Sejak dilantik oleh kedua kepala negara, Presiden RI Susilo Bambang Yudhoyono dan Perdana Menteri Malaysia (ketika itu) Abdulah Ahmad Badawi, pada 8 Juli 2008 di Kuala Lumpur, EPG memang telah bersepakat mengidentifikasi permasalahan/isu yang mendasar dalam hubungan antarbangsa serumpun ini. Guna menyiapkan rekomendasi ini EPG mengadakan pertemuan satu bulan sekali, berselang-seling di kedua negara.

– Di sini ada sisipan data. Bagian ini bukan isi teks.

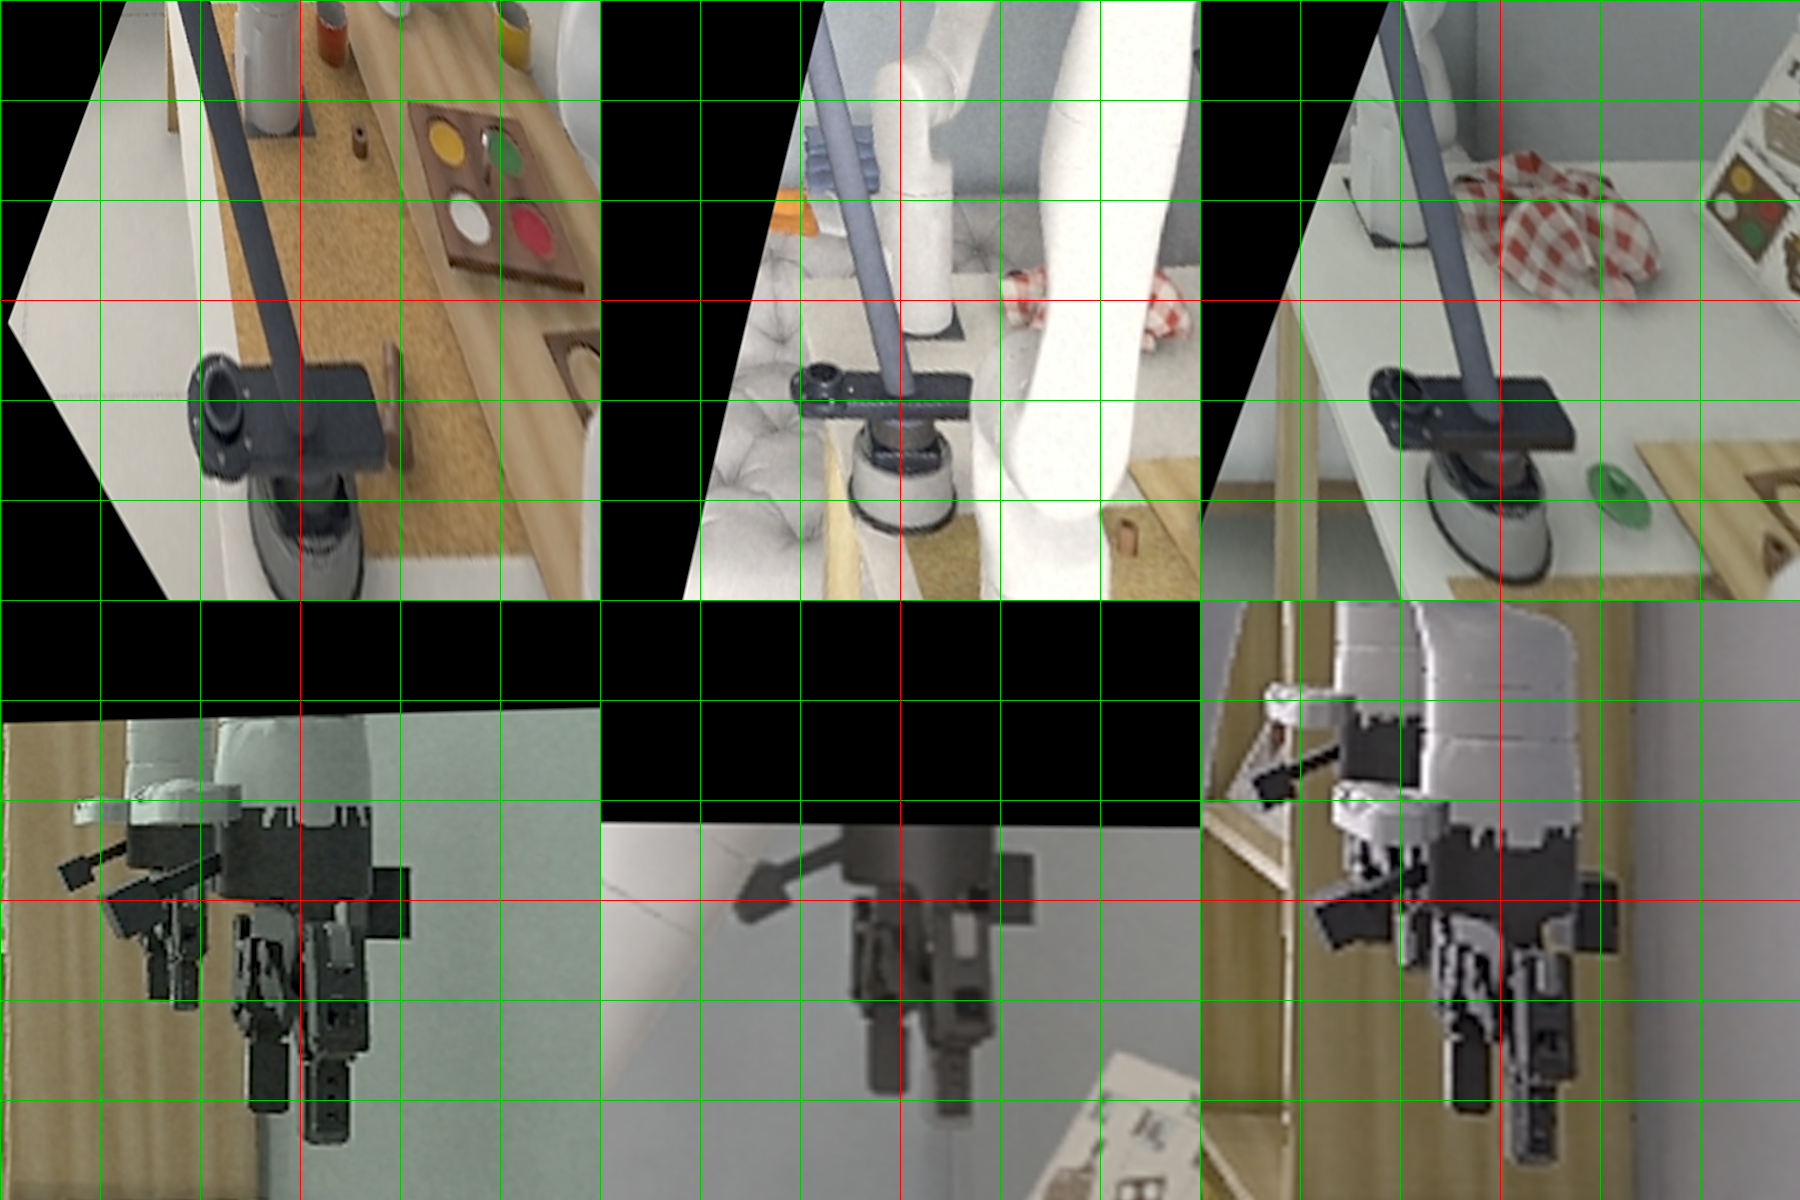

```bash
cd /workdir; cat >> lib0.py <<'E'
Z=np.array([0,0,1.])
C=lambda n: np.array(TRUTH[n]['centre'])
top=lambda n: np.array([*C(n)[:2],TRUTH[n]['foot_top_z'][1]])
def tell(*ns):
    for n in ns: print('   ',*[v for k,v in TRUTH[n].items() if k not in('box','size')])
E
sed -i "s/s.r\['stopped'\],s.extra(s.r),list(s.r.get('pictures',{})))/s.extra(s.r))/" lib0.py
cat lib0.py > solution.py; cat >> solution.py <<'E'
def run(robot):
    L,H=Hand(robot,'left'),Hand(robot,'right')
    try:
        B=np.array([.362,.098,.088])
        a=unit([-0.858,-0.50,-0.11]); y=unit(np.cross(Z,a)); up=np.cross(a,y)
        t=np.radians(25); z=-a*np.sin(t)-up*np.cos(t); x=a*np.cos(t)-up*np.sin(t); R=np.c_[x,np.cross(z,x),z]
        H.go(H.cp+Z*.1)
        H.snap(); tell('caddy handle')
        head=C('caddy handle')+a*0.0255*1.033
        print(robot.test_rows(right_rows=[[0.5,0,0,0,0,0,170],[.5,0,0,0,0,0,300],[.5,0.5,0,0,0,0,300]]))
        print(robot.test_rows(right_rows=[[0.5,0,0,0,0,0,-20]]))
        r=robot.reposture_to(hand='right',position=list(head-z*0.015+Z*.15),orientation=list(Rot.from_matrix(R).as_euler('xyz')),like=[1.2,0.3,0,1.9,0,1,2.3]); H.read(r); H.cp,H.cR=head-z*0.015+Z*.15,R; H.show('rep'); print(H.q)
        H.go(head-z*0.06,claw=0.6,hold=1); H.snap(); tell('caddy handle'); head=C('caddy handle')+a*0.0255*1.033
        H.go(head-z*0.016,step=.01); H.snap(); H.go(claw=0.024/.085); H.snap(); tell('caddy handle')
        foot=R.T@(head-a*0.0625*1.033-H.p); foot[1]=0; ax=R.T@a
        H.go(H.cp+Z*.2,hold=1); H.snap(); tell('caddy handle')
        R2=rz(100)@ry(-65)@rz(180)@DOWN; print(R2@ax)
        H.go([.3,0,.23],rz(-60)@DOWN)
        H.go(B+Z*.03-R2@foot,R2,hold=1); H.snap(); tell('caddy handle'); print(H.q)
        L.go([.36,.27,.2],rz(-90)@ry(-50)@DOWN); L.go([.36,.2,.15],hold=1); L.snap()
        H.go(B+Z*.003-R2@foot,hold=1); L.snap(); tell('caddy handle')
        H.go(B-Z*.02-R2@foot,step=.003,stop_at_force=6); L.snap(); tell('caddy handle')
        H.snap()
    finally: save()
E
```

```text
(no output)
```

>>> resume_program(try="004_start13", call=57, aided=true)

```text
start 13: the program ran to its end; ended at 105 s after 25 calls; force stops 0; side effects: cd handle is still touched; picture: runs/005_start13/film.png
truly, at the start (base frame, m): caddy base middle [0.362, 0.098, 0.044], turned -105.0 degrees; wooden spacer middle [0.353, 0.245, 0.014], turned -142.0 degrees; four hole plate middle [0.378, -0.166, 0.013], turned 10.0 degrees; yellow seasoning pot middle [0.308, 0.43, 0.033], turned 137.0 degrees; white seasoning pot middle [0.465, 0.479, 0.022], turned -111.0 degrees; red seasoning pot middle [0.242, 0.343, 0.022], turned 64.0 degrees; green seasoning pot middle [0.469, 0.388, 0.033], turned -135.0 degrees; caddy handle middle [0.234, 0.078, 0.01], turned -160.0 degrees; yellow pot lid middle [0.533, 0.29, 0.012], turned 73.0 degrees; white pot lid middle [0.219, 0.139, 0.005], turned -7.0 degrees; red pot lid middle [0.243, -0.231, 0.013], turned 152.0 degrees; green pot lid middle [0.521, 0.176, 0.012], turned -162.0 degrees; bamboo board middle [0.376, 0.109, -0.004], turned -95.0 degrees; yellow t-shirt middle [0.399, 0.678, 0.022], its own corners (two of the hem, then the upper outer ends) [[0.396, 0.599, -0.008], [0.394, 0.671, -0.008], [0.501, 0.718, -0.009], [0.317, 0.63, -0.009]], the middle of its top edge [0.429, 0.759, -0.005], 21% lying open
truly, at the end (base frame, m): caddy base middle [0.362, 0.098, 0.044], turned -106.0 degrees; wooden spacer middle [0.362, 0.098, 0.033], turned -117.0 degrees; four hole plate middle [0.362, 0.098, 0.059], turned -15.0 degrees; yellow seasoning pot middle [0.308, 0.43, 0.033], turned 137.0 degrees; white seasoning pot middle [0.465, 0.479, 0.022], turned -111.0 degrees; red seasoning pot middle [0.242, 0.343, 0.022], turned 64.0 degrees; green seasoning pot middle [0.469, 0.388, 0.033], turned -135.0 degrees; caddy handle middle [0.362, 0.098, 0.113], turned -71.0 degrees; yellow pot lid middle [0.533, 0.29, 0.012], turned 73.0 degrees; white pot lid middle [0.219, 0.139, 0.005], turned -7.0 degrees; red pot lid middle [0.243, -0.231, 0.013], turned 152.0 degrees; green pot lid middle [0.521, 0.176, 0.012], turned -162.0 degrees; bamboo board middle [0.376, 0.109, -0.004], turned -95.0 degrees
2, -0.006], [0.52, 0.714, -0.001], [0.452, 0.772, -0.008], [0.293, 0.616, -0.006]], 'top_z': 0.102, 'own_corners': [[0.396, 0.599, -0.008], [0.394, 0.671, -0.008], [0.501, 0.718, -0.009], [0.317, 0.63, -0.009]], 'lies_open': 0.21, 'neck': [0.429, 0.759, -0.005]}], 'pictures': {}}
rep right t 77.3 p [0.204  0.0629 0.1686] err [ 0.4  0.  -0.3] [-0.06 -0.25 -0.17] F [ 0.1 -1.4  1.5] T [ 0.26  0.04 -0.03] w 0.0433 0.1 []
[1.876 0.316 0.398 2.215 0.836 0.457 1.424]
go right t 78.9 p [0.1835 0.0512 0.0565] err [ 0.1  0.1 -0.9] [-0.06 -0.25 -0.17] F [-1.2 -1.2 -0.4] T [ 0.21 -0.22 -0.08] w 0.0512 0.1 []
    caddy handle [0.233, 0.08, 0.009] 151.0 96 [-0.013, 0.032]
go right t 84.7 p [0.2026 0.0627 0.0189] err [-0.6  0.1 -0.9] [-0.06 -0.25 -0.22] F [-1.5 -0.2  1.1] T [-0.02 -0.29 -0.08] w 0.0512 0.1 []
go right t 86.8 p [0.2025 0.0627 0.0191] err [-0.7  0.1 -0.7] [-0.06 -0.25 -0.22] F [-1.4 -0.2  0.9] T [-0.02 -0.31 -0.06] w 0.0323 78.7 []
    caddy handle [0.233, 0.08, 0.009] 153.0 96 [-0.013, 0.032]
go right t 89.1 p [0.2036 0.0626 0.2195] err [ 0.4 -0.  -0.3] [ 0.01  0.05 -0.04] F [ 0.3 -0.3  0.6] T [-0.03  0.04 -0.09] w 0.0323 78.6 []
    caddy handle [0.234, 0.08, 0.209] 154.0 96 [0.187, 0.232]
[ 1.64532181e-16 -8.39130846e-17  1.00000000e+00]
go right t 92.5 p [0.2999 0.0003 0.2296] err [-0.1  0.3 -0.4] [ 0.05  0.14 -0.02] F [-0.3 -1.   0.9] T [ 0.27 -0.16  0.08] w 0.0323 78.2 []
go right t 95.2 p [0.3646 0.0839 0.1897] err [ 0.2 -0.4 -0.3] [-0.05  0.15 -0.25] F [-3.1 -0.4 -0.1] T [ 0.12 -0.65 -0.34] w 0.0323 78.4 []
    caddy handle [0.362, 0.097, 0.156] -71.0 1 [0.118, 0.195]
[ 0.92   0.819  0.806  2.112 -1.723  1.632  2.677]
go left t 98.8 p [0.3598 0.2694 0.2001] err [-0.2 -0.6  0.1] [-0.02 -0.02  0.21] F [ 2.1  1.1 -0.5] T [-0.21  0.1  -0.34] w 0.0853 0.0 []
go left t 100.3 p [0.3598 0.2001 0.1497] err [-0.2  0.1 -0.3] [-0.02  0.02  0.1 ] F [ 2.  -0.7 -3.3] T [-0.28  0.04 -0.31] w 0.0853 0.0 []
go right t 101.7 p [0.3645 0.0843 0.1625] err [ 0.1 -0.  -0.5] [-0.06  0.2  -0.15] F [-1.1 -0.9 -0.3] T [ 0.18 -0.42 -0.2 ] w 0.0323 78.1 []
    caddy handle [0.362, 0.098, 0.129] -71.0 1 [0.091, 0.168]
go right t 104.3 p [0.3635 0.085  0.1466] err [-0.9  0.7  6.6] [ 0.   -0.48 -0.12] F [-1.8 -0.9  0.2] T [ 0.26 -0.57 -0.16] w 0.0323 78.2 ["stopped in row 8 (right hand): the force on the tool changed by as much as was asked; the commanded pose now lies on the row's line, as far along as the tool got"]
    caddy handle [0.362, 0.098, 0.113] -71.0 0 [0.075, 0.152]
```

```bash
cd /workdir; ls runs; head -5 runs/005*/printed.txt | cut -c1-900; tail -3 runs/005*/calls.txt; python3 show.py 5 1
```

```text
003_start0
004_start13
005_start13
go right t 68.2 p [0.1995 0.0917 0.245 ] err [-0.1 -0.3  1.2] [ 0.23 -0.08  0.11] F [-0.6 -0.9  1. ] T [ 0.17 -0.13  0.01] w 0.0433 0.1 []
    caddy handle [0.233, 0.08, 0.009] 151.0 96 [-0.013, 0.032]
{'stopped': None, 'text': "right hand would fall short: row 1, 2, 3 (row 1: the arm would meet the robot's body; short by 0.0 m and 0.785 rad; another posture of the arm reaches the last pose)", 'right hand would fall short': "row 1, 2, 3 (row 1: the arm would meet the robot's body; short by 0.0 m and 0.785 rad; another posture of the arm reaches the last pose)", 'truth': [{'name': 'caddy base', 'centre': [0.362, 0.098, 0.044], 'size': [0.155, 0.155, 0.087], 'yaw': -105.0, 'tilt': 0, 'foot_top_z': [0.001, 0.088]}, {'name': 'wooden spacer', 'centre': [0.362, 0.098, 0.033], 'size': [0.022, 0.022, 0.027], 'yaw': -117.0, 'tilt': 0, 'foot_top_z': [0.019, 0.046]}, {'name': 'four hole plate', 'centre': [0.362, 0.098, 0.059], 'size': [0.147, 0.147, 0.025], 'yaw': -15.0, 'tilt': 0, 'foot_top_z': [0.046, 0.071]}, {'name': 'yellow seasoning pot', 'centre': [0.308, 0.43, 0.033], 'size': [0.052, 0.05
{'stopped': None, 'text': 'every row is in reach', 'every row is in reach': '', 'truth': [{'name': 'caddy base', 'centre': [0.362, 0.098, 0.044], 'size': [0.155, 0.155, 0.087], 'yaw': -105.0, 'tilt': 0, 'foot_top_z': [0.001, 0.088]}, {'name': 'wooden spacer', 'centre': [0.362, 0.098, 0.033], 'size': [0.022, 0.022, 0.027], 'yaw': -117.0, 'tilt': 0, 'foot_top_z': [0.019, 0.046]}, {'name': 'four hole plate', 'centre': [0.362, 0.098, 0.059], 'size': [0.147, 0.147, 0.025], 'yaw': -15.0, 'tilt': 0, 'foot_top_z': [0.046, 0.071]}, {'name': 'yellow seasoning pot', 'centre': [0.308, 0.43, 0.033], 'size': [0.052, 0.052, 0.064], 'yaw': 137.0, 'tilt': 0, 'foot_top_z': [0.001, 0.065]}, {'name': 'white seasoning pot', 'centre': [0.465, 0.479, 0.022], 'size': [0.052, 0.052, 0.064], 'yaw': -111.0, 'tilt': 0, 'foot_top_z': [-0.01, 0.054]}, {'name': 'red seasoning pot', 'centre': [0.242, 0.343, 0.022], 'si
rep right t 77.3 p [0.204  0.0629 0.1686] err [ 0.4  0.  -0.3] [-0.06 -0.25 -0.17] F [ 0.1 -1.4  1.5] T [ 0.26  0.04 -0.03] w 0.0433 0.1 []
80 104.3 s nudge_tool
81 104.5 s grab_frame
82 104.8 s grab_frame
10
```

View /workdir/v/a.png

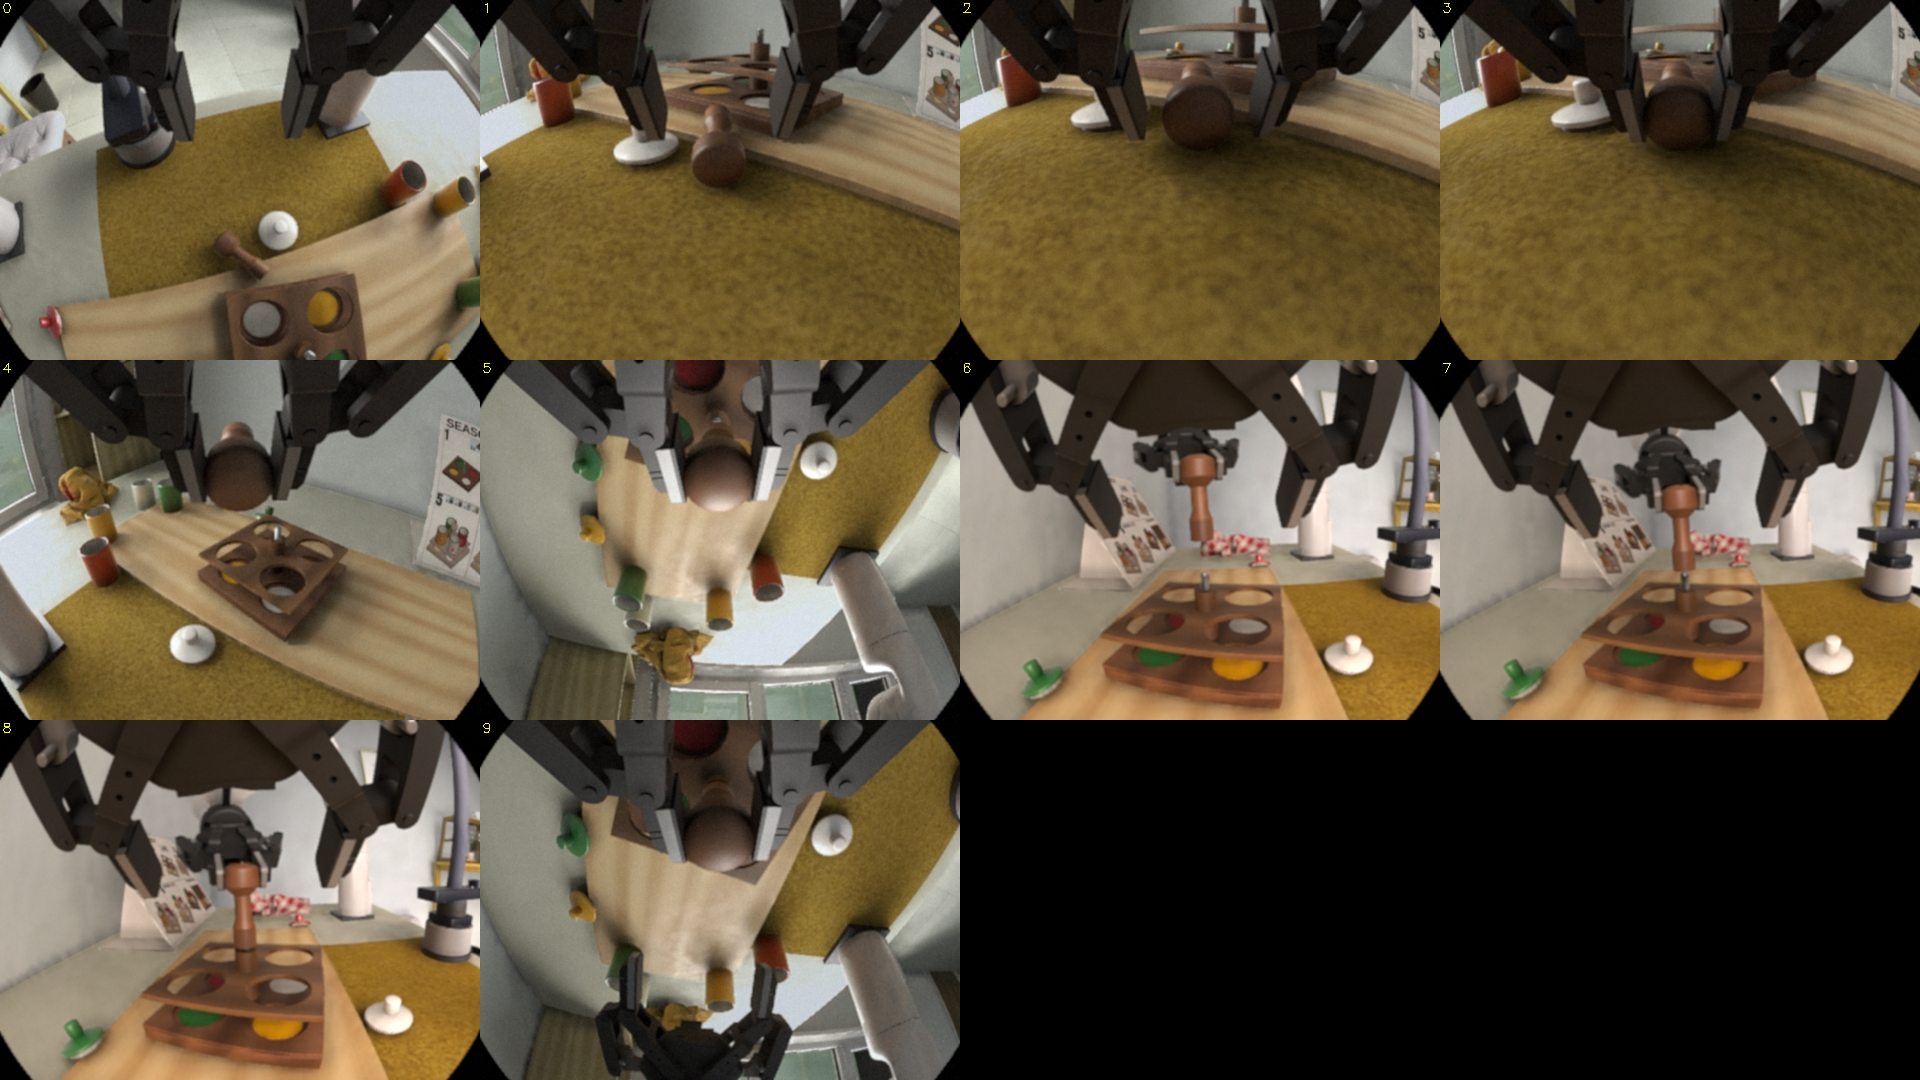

Tugas utama EPG dalam periode satu semester pertama memang untuk menghasilkan rekomendasi yang akan digunakan oleh pemerintah kedua negara. Tugas lain yang tak kalah penting adalah melakukan kajian dan penilaian terhadap: (1) isu-isu yang mengganggu hubungan Indonesia-Malaysia; (2) melakukan langkah-langkah untuk meningkatkan hubungan bilateral yang lebih erat dan saling menguntungkan kedua negara di segala bidang; (3) memperkuat kontak personal (people-to-people contact) di antara kedua negara; dan (4) membina kesepahaman serta saling pengertian di berbagai bidang dan lapisan masyarakat di antara kedua negara.

Untuk mempertajam beberapa isu dan merumuskan rekomendasi, EPG telah melakukan beberapa kali pertemuan, beberapa kali rapat kelompok kerja khusus. EPG Indonesia bahkan telah menggelar Focus Group Discussion (FGD) secara terbatas di bidang kebudayaan, tenaga kerja, dan ekonomi, yang melibatkan berbagai instansi terkait, akademisi, serta lembaga swadaya masyarakat. Fokus forum EPG adalah mengembangkan hubungan people-to-people, khususnya yang tidak atau belum ditangani secara formal oleh lembaga-lembaga pemerintah kedua negara.

Kontak personal

Peningkatan kontak personal dirasakan amat mendesak. Ini mengingat akar permasalahan yang ada khususnya melibatkan masyarakat kedua negara, bukan di tingkat formal. Secara umum, hubungan Indonesia-Malaysia cukup hangat, tidak memanas sampai ke arah konfrontasi misalnya. Akan tetapi, disadari bahwa hangatnya hubungan yang ada itu hanya di tingkat formal, seperti hubungan bilateral antarkedua negara atau hubungan antarkepala negara, antarmenteri, antardubes, antarakademisi, dan antarbudayawan.

Dapat dikatakan, kehangatan tersebut bersifat relatif, macam suam-suam kuku: sebentar saja hangat, tetapi mudah menjadi dingin kembali. Sulit membayangkan pada masa kini, khususnya pada generasi muda, terjadi hubungan yang mesra ibarat saudara dan tetangga dekat.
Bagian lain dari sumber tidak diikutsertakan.